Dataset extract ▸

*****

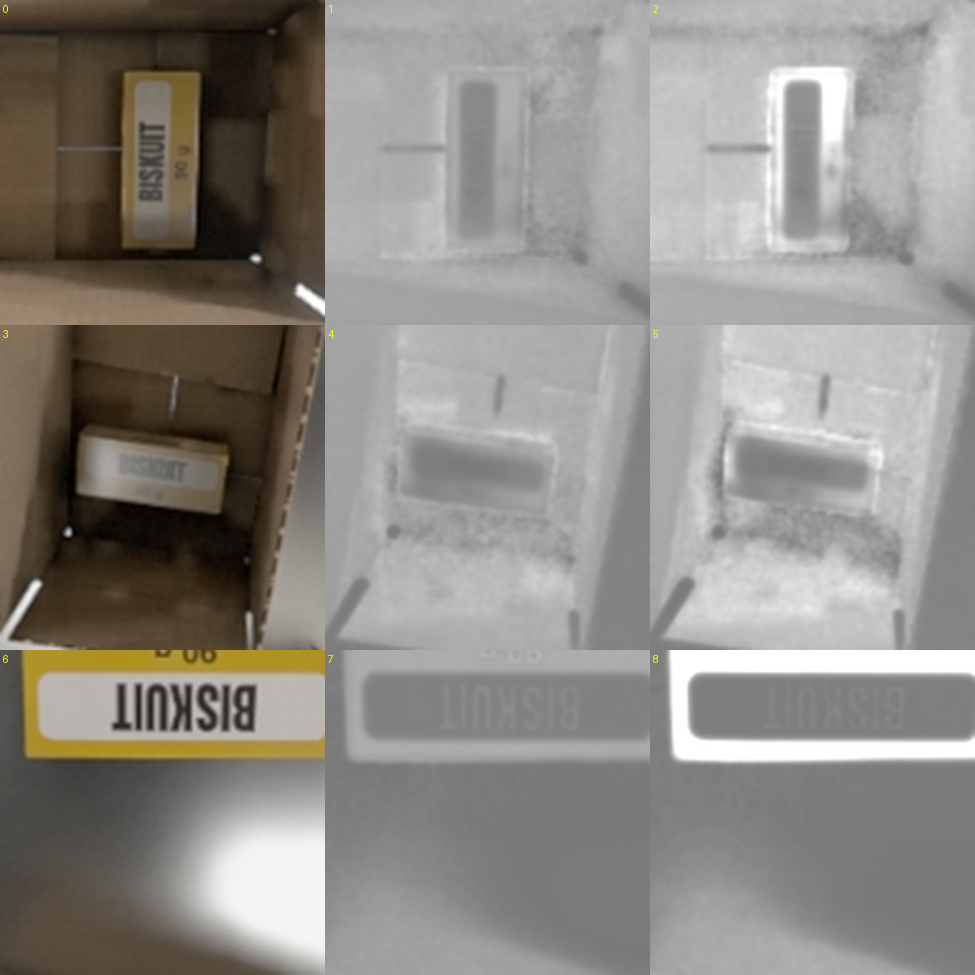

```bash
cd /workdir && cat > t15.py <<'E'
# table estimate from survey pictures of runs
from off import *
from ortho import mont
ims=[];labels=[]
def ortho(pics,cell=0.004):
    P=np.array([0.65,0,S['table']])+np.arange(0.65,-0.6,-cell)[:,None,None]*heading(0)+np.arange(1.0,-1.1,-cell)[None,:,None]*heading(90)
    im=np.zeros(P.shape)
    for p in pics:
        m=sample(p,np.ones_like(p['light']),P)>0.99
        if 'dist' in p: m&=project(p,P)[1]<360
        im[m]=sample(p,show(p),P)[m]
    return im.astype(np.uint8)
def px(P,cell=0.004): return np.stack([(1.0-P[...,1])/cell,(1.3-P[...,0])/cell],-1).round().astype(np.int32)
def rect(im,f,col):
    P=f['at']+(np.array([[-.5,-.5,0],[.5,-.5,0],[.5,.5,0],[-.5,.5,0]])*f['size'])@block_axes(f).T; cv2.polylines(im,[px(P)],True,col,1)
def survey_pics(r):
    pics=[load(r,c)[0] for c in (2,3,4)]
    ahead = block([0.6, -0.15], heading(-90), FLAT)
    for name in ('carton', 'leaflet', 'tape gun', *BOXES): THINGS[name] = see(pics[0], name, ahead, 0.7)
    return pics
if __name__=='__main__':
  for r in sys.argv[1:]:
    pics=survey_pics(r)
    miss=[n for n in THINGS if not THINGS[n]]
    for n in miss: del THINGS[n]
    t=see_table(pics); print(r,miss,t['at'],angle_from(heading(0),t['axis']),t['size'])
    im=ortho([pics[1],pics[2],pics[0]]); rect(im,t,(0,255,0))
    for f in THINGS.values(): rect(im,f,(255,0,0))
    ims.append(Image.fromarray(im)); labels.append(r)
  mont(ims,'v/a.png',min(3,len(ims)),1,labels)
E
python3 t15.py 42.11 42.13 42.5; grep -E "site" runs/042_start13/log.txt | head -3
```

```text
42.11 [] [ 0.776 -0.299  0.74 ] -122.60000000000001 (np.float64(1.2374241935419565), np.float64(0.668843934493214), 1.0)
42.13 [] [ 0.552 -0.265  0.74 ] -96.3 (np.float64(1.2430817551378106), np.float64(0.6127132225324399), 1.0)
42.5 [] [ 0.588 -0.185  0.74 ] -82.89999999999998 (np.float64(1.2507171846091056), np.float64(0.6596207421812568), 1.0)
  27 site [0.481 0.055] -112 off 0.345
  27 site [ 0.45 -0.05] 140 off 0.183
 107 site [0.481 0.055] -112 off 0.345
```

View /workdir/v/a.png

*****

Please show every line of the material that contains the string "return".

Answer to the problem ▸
    return im.astype(np.uint8)
def px(P,cell=0.004): return np.stack([(1.0-P[...,1])/cell,(1.3-P[...,0])/cell],-1).round().astype(np.int32)
    return pics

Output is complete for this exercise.